Jedes Jahr am zweiten Sonntag im Mai feiern wir den Muttertag. Den Ursprung dieses Feiertages findet man in der Antike. In Österreich wird er erst seit 1924 zelebriert.

09.05.2024

Die Zeit vor dem Muttertag wird noch fleißig gebastelt, gemalt und gedichtet. (Foto: Konstantin Yuganov – stock.adobe.com)
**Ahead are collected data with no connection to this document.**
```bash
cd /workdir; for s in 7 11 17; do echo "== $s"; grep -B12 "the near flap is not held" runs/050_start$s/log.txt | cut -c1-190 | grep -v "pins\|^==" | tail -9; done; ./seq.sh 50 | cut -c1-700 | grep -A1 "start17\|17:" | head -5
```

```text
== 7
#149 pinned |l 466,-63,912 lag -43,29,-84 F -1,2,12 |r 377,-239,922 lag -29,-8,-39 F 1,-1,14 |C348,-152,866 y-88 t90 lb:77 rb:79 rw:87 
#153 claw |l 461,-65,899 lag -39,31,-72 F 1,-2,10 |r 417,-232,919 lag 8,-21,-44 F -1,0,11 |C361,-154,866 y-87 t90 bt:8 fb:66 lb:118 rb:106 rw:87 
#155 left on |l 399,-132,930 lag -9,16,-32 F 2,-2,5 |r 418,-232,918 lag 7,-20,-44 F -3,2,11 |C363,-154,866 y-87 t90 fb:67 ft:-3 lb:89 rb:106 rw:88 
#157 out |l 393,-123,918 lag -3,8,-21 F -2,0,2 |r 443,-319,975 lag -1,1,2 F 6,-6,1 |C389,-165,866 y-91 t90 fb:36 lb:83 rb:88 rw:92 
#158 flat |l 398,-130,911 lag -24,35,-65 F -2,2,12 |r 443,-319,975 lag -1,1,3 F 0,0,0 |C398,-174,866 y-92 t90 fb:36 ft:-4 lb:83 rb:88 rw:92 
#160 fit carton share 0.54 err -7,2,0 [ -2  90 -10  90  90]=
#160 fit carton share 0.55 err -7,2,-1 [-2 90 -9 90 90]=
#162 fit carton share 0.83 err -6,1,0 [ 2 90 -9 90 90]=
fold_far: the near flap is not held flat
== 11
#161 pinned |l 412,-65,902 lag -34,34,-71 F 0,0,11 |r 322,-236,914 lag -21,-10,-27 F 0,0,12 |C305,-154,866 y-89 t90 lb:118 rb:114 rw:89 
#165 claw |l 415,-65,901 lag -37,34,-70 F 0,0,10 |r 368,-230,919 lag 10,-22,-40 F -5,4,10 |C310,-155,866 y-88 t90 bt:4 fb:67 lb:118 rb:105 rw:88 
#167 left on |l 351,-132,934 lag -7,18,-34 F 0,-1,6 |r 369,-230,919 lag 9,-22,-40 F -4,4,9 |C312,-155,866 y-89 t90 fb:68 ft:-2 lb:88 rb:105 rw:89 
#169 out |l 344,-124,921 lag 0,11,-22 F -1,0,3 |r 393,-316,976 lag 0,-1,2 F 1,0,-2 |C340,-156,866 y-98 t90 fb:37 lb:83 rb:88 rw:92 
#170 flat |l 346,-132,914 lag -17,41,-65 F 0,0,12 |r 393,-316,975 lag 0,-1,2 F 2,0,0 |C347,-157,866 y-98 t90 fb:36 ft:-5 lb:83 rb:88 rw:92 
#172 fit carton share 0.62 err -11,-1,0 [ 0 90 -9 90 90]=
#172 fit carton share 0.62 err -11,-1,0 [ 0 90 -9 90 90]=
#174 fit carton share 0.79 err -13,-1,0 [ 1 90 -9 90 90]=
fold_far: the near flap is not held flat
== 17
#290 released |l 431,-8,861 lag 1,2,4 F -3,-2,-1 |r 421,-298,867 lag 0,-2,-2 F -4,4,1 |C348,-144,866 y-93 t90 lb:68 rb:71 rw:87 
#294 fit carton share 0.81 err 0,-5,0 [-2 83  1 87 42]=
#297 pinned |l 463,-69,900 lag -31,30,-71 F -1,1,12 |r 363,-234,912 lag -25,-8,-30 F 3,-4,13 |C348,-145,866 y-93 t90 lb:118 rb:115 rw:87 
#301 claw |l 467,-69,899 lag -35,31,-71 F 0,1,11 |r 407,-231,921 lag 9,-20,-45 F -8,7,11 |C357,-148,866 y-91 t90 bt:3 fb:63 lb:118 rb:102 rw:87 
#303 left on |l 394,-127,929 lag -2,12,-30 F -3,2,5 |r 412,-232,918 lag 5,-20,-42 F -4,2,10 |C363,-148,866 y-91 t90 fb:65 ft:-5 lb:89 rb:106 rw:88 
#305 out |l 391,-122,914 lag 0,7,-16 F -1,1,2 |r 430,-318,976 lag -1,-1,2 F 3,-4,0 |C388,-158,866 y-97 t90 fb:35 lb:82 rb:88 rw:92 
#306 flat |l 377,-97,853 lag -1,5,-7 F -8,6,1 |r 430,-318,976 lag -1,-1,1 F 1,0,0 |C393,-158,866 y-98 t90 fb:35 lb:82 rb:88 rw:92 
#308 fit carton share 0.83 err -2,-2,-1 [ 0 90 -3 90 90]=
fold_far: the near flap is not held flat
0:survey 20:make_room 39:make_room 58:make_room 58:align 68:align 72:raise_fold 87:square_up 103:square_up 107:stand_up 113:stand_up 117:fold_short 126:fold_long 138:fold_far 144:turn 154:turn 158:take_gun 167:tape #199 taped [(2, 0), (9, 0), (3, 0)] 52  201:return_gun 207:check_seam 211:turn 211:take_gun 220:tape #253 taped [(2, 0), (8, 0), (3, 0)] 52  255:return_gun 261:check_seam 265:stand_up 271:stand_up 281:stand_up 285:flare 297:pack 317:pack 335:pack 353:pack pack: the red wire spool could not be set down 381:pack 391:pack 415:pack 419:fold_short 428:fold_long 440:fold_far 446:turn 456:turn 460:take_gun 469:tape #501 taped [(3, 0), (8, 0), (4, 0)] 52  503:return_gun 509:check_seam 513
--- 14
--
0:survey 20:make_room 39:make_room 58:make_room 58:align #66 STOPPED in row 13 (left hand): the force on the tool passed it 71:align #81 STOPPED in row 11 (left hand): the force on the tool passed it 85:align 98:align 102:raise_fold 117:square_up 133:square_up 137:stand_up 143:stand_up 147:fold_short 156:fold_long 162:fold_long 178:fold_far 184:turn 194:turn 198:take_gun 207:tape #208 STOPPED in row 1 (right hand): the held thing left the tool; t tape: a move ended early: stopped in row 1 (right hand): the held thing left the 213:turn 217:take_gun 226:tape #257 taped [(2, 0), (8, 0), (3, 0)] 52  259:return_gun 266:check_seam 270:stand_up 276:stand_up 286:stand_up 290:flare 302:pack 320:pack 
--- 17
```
Am kommenden Sonntag ist Muttertag, und jeder weiß, was das bedeutet. In der Früh emsiges Treiben in der Küche, wenn kleine Kinderhände ein festliches Frühstück vorbereiten. Dann noch schnell eine Runde ums Haus, um ein paar Blümchen für die Tischdeko zu pflücken und schließlich folgt schon der große Auftritt: Das Muttertagsgedicht wird vorgetragen und Mütterherzen schlagen höher.

So ist zumindest der Ablauf, solange die Kinder noch klein sind. Mütter von Teenager-Kindern müssten manchmal wohl zu lange aufs Frühstück warten, in diesen Fällen verläuft der Muttertag oft etwas anders. Eines ist aber hoffentlich an diesem Tag in jeder Familie zu spüren: Die Wertschätzung den Müttern gegenüber. 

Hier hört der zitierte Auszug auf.